Pensai a tante cose, piccoli gesti che c’erano stati tra di noi e che mi avevano sorpreso. Per anni il nostro rapporto era andato avanti stanco, adagiato su una routine piatta; ora eravamo come due innamorati incoscienti che fanno un sacco di sciocchezze. Avevo riscoperto il gusto di corteggiarla, di farla ridere, di fare l’amore con lei. Non m’importava più cosa facevamo fintanto che la facevamo insieme; non mi sentivo depresso come prima, demoralizzato per la mancanza di lavoro e per un figlio mai arrivato. Ero felice, ottimista.

“Vede?”, disse il poliziotto. “Non sembra anche a lei che la situazione sia migliorata?”

“Sì”, concordai.
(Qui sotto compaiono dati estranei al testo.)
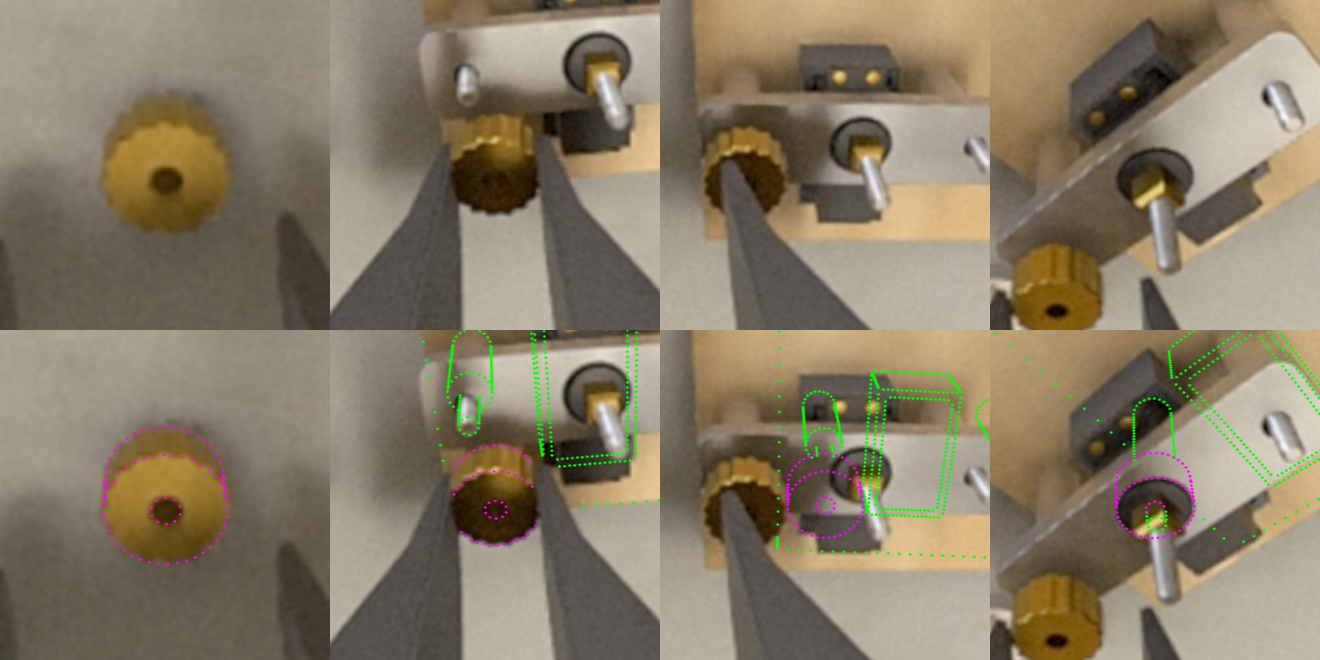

Fissai il poliziotto a bocca aperta. “Ma come ha fatto? Mi ha letto nella mente?” Quelle cose mica le avevo dette a voce alta!

“Venga”, disse lui. Mi prese sottobraccio e mi condusse fuori. In sala d’attesa c’era silenzio, tutti ci guardavano. Anzi, guardavano me. E sorridevano. Ad un tratto partì un applauso spontaneo.

Avvampai, imbarazzato. “Non capisco…” Era piacevole, quel tributo di stima.

“Ma sì che capisce, lei ha già capito tutto”, disse il poliziotto, battendomi la mano sul braccio. “Venga, venga”.

Uscimmo. Era una giornata radiosa. Ci fermammo sul marciapiede, riscaldati dal sole, accarezzati da una brezza profumata. Stavo da dio.

“L’umanità non è più senza speranza, mio caro signore. L’umanità sta cambiando, e tra una o due generazioni, sarà l’umanità che tutti voi avete sempre sognato. L’umanità che i poeti e i filosofi hanno immaginato e teorizzato secoli e secoli or sono, quell’umanità amorevole e compassionevole che i vostri testi sacri hanno profetizzato. Ci siamo, caro signore, ci siamo quasi! Certo, è stato necessario inoculare un gene straniero, chiamiamolo così, un gene proveniente dal cosmo profondo, un gene che ha compiuto un lungo viaggio prima di trovare un terreno di coltura nel quale ambientarsi e crescere. Ma non si spaventi, ciò non significa che voi non sarete più voi. Voi sarete sempre voi… con una piccola aggiunta, noi. Non abbia paura, caro signore, sua moglie è sempre sua moglie. Continui a vivere una vita felice al suo fianco, e cosa importa se non ricorda qualche dettaglio del passato? Sono solo dei nomi, si possono imparare! E in quanto al viaggio di nozze… che le importa? Fatene un altro! Riempia lo spazio vuoto con ricordi nuovi. Sono certo che saranno più belli ed emozionanti! Adesso torni pure a casa, e non dimentichi mai di essere sempre felice e innamorato di sua moglie!”

“Ma… cambierò anch’io?”

“Certamente, caro signore. Cambierete tutti – cambieremo tutti. Il passato non ci sarà più, questo triste, arido passato di odio e ostilità. Ci sarà solo il futuro, un futuro meraviglioso! Coraggio, caro signore, coraggio! Il futuro, il futuro!”

Le parole del poliziotto risuonavano ancora nella mia mente quando, non appena misi piede in casa, Enrica mi buttò le braccia al collo e con un bacio mi annunciò di essere incinta.